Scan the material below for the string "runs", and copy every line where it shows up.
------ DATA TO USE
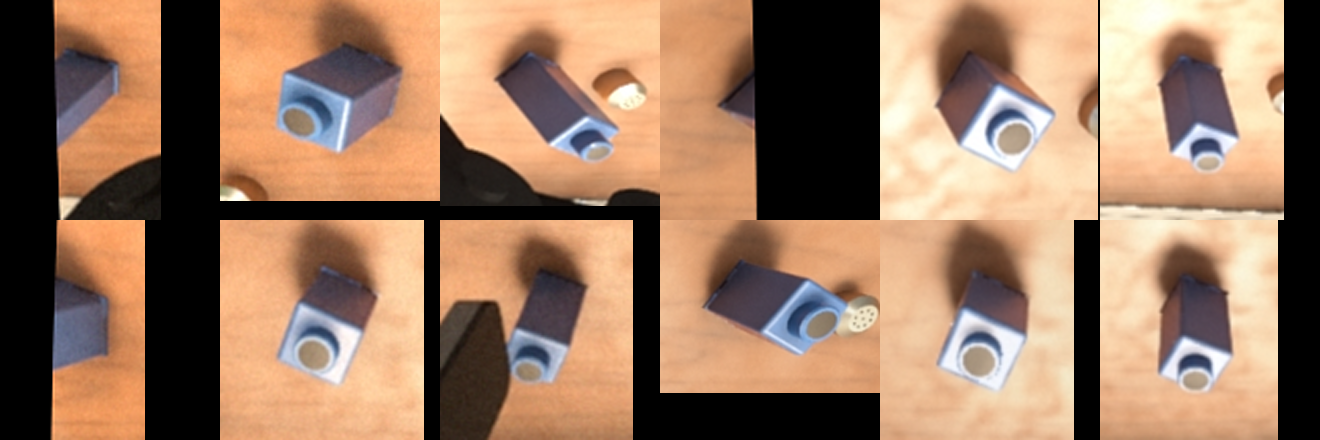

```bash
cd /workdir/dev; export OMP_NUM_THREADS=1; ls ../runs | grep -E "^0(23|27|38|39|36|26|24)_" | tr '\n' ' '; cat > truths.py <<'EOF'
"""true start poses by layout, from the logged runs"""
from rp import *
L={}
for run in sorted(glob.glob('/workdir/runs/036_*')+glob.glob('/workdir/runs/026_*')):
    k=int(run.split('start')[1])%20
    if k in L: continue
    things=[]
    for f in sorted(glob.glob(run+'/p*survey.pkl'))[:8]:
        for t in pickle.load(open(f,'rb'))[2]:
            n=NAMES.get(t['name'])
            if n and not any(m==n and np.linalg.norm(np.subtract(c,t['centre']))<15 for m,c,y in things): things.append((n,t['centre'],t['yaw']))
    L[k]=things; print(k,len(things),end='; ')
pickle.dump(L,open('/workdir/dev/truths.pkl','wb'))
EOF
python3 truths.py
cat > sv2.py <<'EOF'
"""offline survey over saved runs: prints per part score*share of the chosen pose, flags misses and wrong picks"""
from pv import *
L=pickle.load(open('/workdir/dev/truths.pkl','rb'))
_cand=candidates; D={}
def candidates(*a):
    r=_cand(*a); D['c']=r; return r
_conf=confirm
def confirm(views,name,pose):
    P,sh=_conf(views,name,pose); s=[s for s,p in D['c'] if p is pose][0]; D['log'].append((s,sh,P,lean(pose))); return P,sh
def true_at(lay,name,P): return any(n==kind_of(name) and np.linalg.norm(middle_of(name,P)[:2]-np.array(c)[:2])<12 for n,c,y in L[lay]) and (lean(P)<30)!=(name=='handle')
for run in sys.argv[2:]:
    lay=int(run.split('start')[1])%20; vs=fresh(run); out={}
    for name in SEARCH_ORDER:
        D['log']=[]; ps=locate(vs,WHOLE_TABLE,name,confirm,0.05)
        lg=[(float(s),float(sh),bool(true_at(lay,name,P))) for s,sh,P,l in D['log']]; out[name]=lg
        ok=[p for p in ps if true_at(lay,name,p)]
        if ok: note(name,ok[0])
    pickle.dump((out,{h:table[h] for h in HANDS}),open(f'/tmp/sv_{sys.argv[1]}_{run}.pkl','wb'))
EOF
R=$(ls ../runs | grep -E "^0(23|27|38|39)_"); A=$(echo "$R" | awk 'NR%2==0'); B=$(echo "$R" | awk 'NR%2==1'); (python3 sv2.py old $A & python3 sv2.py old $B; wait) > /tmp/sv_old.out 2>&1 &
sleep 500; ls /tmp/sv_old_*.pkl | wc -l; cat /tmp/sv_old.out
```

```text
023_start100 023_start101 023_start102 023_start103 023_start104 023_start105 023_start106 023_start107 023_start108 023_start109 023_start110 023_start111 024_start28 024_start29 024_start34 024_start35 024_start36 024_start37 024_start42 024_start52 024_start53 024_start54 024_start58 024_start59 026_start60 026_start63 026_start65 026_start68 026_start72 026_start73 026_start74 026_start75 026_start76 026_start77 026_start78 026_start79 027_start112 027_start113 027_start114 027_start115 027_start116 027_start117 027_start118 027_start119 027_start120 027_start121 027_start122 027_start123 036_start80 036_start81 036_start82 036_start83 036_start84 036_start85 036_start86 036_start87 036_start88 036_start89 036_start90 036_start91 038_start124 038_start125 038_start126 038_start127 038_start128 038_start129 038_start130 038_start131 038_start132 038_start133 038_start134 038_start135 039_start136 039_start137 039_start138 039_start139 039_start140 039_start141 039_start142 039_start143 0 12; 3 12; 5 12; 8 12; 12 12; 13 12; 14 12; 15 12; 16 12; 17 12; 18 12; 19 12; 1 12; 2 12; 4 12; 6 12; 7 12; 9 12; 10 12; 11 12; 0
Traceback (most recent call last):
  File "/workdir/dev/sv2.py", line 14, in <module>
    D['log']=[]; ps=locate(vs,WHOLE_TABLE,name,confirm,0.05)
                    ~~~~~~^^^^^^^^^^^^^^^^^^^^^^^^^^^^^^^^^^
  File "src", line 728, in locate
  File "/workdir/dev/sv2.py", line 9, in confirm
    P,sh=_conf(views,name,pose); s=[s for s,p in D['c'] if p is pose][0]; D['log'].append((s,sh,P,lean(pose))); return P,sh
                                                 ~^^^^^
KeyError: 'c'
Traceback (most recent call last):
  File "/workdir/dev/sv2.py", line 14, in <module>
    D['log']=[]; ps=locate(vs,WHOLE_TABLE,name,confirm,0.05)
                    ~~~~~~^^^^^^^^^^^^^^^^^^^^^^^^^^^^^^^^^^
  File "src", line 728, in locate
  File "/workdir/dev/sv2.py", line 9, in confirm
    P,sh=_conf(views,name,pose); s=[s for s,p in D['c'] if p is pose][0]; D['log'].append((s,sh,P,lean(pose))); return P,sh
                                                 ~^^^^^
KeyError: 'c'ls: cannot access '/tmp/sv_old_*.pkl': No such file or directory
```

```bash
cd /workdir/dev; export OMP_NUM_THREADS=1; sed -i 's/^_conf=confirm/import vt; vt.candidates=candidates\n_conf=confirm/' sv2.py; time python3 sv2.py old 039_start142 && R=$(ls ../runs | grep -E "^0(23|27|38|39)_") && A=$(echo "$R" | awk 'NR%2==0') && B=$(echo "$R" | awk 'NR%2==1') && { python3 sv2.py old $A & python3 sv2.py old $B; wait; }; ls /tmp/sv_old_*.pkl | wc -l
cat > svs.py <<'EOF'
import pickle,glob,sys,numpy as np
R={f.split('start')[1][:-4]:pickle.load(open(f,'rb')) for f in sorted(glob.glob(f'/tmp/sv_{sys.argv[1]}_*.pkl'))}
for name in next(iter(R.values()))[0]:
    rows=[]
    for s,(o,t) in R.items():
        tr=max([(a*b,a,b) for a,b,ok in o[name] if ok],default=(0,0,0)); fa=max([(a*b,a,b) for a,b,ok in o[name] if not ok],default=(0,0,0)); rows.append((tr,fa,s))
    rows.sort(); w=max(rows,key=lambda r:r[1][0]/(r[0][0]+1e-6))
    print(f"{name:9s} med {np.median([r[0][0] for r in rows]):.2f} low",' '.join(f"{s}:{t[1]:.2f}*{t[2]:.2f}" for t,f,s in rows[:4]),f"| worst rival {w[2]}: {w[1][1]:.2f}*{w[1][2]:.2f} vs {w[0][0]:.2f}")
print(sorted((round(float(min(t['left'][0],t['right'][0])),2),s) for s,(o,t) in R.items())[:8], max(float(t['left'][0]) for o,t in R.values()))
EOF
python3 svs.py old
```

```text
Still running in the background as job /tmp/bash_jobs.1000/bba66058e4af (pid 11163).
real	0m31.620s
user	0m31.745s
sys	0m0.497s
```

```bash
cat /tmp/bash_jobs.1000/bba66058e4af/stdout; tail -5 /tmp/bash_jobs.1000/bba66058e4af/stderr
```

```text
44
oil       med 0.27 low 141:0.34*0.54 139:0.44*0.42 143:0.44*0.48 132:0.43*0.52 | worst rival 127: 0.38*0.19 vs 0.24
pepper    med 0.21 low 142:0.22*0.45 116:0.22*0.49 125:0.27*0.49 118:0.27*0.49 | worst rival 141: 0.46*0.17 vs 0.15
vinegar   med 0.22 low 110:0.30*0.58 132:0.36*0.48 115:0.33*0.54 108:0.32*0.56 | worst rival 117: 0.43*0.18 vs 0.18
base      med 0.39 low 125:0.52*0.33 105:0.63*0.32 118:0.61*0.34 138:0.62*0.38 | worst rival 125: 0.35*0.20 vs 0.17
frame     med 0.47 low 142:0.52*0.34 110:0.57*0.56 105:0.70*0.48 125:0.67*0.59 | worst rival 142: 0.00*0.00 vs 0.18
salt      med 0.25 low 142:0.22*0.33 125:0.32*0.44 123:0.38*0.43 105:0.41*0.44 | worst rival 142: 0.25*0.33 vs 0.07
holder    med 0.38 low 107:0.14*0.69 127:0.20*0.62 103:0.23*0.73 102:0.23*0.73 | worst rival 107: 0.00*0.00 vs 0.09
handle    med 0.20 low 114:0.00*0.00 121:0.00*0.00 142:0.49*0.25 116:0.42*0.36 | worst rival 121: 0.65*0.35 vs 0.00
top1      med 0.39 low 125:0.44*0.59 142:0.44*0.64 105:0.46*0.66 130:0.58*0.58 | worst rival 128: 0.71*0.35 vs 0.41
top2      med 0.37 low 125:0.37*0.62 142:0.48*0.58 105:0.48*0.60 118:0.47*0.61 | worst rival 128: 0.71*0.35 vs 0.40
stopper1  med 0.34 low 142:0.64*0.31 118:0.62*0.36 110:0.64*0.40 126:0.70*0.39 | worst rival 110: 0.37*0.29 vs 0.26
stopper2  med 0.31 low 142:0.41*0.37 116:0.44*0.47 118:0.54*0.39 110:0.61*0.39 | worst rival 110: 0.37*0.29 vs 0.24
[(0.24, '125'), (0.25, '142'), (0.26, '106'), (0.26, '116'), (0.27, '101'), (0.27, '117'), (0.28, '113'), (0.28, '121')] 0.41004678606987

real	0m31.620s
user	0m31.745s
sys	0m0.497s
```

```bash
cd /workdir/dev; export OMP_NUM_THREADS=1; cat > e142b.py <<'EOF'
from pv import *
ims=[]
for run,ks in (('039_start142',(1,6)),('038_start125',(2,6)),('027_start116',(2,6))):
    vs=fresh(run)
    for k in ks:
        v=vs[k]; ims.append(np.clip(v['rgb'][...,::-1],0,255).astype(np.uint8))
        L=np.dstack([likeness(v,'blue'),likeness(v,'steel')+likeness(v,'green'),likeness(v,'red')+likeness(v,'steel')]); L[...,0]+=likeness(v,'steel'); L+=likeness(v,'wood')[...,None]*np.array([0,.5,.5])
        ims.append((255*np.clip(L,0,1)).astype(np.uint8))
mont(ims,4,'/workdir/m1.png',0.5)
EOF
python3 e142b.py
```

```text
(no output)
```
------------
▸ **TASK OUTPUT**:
cd /workdir/dev; export OMP_NUM_THREADS=1; ls ../runs | grep -E "^0(23|27|38|39|36|26|24)_" | tr '\n' ' '; cat > truths.py <<'EOF'
"""true start poses by layout, from the logged runs"""
for run in sorted(glob.glob('/workdir/runs/036_*')+glob.glob('/workdir/runs/026_*')):
"""offline survey over saved runs: prints per part score*share of the chosen pose, flags misses and wrong picks"""
R=$(ls ../runs | grep -E "^0(23|27|38|39)_"); A=$(echo "$R" | awk 'NR%2==0'); B=$(echo "$R" | awk 'NR%2==1'); (python3 sv2.py old $A & python3 sv2.py old $B; wait) > /tmp/sv_old.out 2>&1 &
cd /workdir/dev; export OMP_NUM_THREADS=1; sed -i 's/^_conf=confirm/import vt; vt.candidates=candidates\n_conf=confirm/' sv2.py; time python3 sv2.py old 039_start142 && R=$(ls ../runs | grep -E "^0(23|27|38|39)_") && A=$(echo "$R" | awk 'NR%2==0') && B=$(echo "$R" | awk 'NR%2==1') && { python3 sv2.py old $A & python3 sv2.py old $B; wait; }; ls /tmp/sv_old_*.pkl | wc -l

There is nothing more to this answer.